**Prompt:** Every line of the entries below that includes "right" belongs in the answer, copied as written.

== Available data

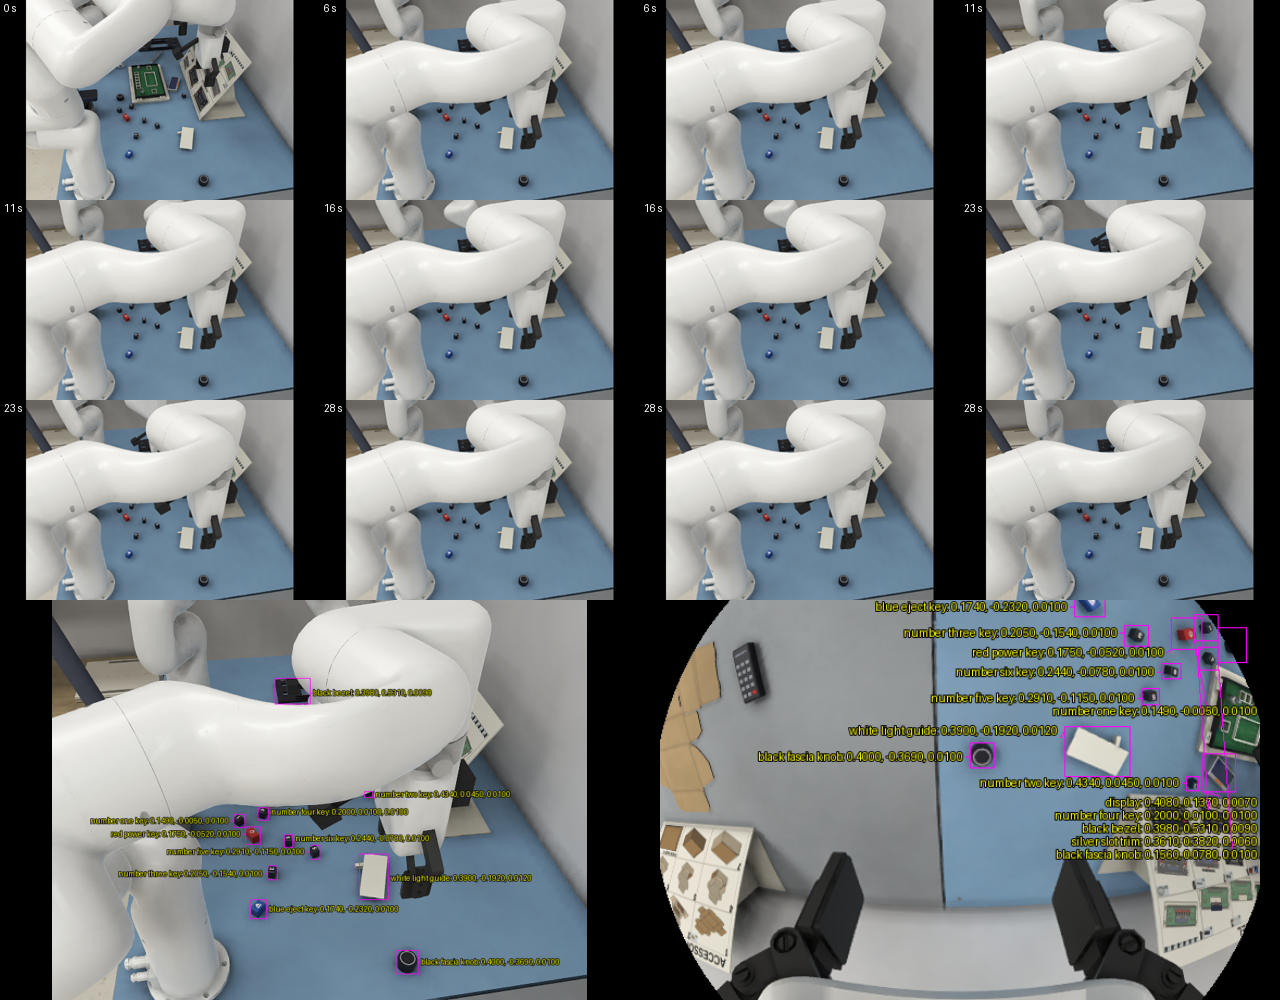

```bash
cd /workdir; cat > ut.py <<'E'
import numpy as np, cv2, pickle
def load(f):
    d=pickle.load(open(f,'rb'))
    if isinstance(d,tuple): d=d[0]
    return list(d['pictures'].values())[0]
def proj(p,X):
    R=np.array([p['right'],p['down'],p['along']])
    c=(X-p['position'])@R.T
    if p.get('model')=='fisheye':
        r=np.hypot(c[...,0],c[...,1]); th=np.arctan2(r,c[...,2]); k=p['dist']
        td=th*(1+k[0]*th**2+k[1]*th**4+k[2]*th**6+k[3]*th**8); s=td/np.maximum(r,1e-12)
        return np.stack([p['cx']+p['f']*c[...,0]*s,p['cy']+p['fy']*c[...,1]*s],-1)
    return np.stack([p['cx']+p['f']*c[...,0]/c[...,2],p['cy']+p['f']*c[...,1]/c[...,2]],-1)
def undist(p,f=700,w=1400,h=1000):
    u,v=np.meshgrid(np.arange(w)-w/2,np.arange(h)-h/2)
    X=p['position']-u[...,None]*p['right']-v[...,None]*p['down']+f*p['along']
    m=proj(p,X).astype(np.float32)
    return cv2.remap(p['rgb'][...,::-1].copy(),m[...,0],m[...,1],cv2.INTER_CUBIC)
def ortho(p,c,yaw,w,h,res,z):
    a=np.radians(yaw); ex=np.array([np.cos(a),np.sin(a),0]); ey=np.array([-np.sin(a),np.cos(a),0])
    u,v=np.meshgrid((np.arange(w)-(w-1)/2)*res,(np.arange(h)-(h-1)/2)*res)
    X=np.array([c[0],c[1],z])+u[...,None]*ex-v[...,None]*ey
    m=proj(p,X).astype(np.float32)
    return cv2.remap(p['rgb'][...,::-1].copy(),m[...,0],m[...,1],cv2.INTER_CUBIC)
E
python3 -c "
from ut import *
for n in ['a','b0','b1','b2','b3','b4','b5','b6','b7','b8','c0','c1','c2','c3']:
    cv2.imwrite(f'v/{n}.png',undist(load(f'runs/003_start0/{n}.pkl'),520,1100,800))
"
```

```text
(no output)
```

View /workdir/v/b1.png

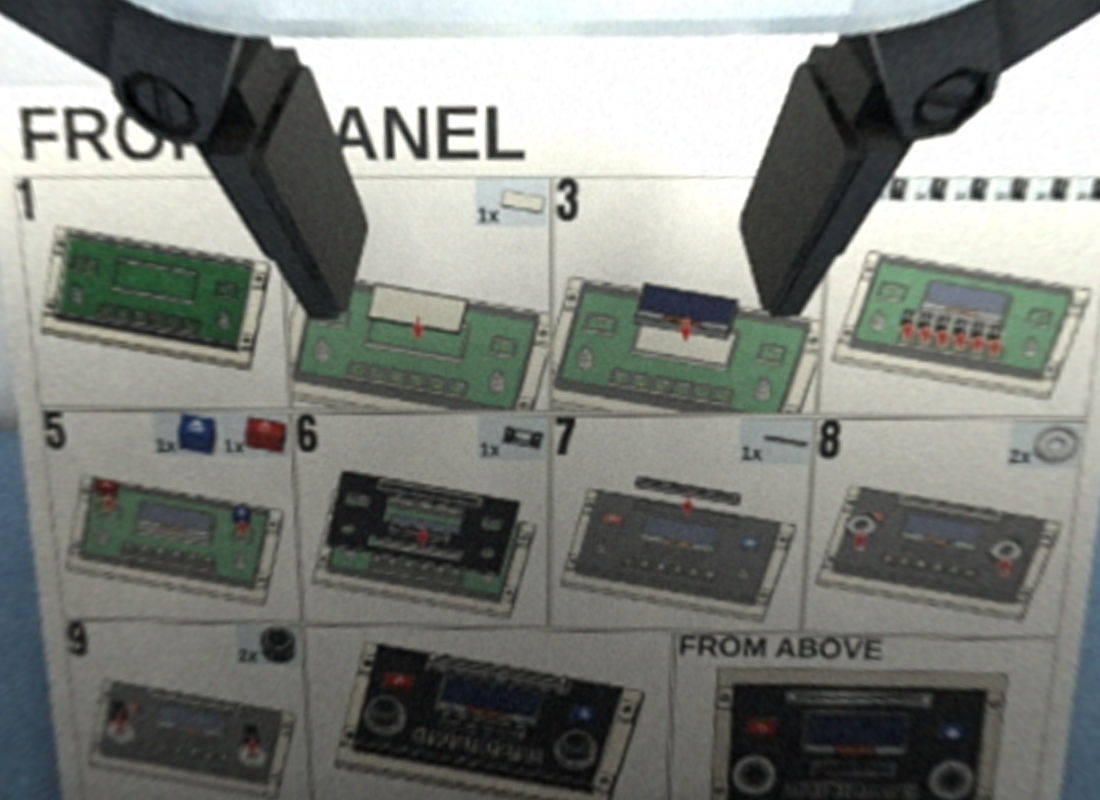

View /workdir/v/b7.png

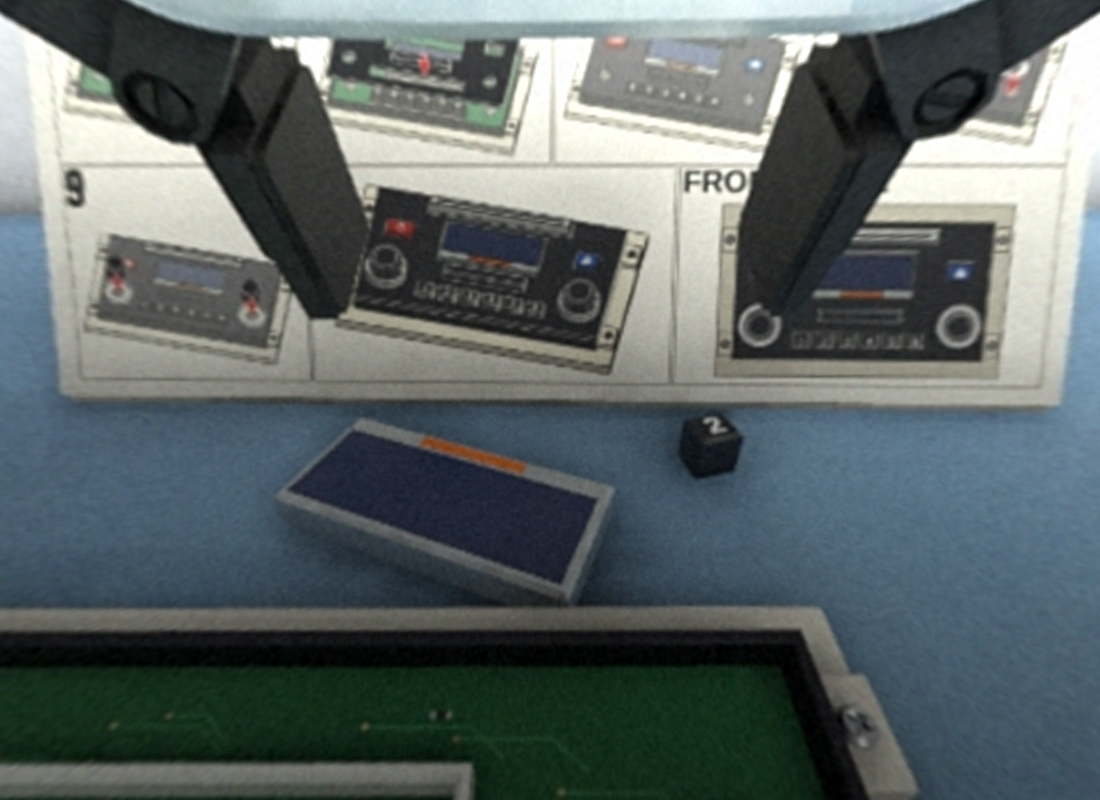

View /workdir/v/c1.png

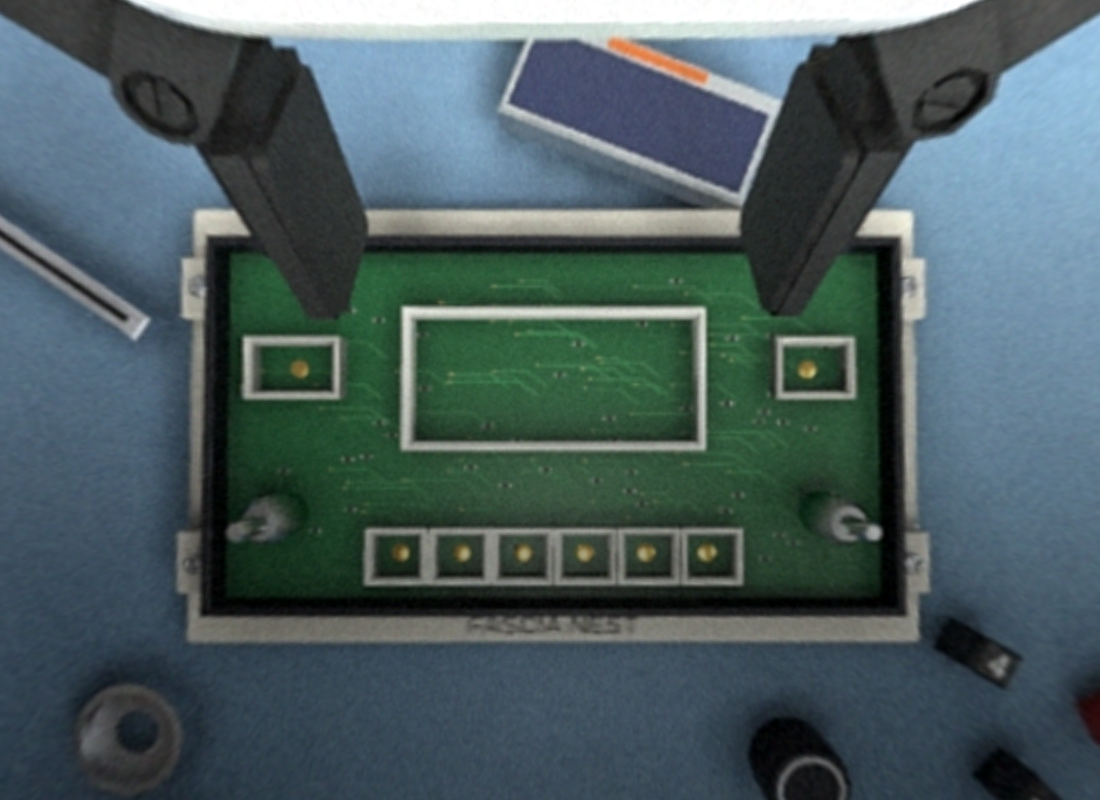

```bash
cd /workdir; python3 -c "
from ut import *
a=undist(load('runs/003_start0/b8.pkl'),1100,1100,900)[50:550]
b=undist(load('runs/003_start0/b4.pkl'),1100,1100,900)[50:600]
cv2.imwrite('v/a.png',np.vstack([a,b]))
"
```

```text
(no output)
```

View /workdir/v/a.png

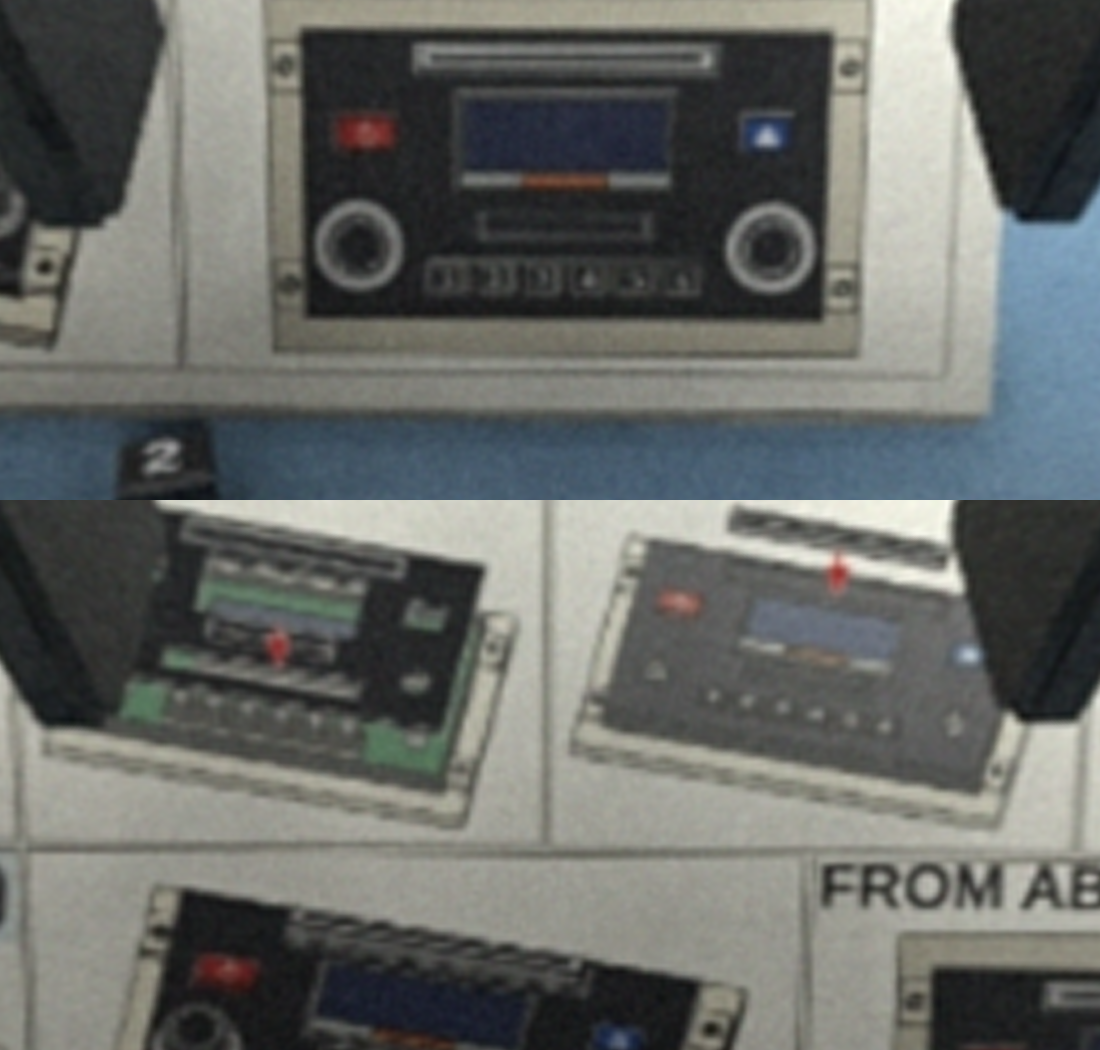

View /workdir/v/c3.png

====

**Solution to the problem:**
    R=np.array([p['right'],p['down'],p['along']])
    X=p['position']-u[...,None]*p['right']-v[...,None]*p['down']+f*p['along']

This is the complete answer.